According to the Virginia Citizens Defense League, a gun rights group organizing support for the movement, 17 localities have approved such resolutions as of Tuesday afternoon and dozens more are considering them. In the Roanoke region and New River Valley, Bedford, Franklin, Montgomery and Pulaski counties have taken public comment and are expected to consider sanctuary resolutions in December. Giles and Wythe counties already have approved them, according to the VCDL.

The league and other gun rights activists launched the Second Amendment sanctuary movement in the wake of the Nov. 5 General Assembly election, when Democrats won control of both chambers of the legislature. When the General Assembly convenes in January, Republicans — who have steadfastly rolled back and blocked gun-related legislation — will be the minority for the first time since 1995.

It mirrors a trend that began last year in western parts of the United States, where some law enforcement officials vowed to go to jail rather than enforce firearm restrictions, and has spread eastward. In New Mexico, 25 of 33 counties declared themselves Second Amendment sanctuaries after the state expanded background checks. In Illinois, nearly two-thirds of its counties have done the same.

Local government meetings in Virginia on the issue have been packed, as was Tuesday’s meeting in Daleville. An estimated 400 people or more filled the meeting room at the Botetourt Center at Greenfield and flooded an overflow room with a closed-circuit feed of the meeting.

Two dozen people addressed the board, all of them supporting the resolution.
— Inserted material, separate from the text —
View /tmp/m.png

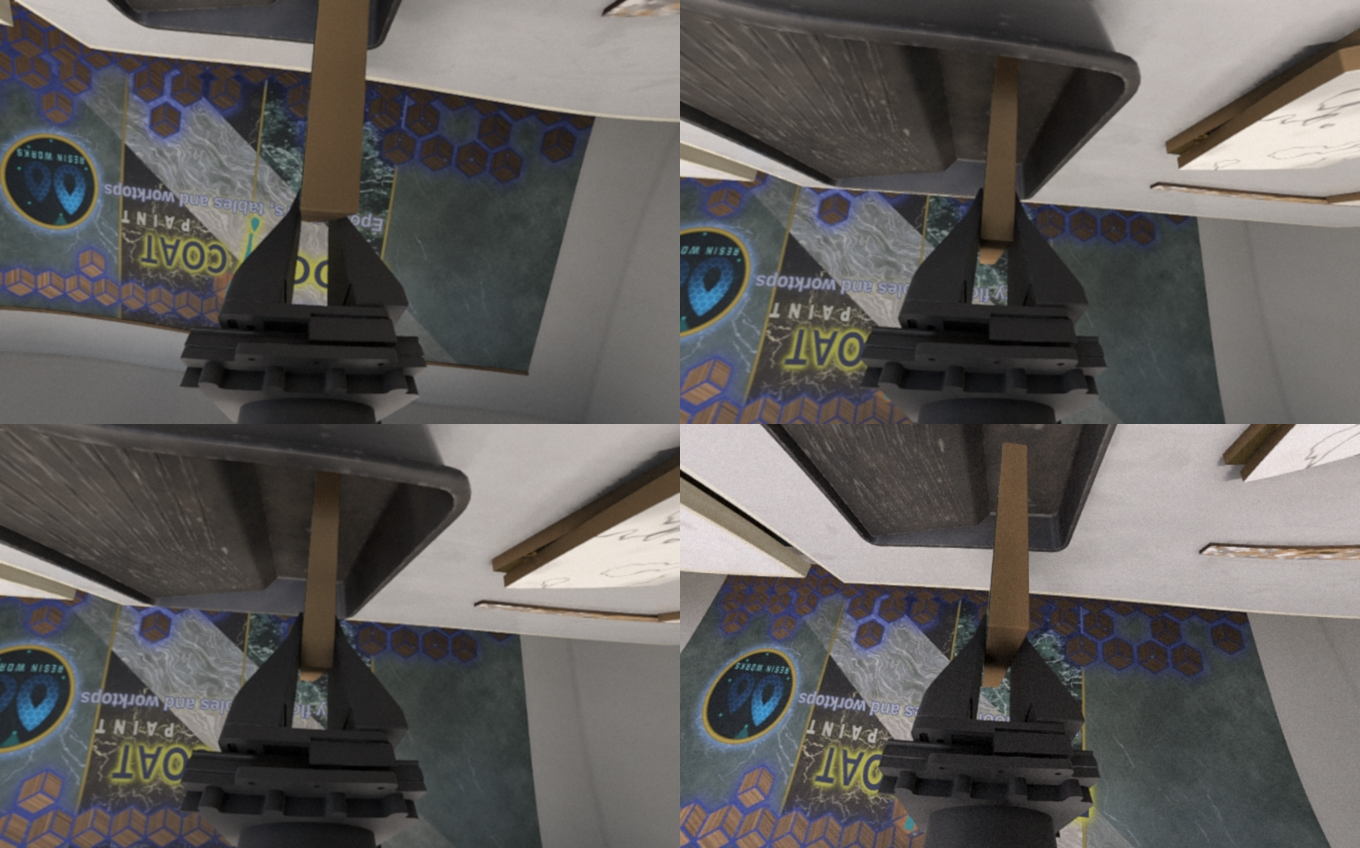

Some came prepared to demand the board strengthen the language in the draft resolution released with the meeting agenda, which lacked language that expressly declared the county a Second Amendment sanctuary.

At the top of the discussion, however, Chairman Billy Martin announced that the resolution had been amended to include that explicitly.

Several speakers, however, pressed the board to toughen the resolution. Some specifically asked for a resolution that declared the county government won’t assist in the enforcement of any state laws that restrict gun ownership.

County Attorney Michael Lockaby explained why Botetourt’s resolution didn’t go that far. He described state law that forbids local governments from enacting gun legislation that conflicts with the state code. The same law that bars a locality from passing more restrictive gun regulations means a county like Botetourt also cannot enact less restrictive ordinances or selectively ignore state laws, he said.

In Botetourt, Lockaby added, law enforcement is independent of the board with an elected sheriff and commonwealth’s attorney. The board has no authority to direct authorities not to enforce a law, he said.

Several speakers specifically cited Senate Bill 16, sponsored by state Sen. Richard Saslaw, D-Fairfax, as problematic. Among its features, the bill aims to restrict the sale and possession of semiautomatic center-fire rifles with a fixed magazine capacity of 10 rounds or a capacity for a detachable magazine and other features. Saslaw is expected to become the Senate majority leader in January.

As written the law is too broad and threatens to make felons of thousands of law-abiding gun owners, the speakers said, calling it a step toward confiscation of guns and totalitarian rule.

The five board members said little before voting, other than to assert their support for the resolution and praise the crowd for coming out and speaking. Buchanan Supervisor Ray Sloan called the turnout “heartwarming.”

The Washington Post contributed to this article.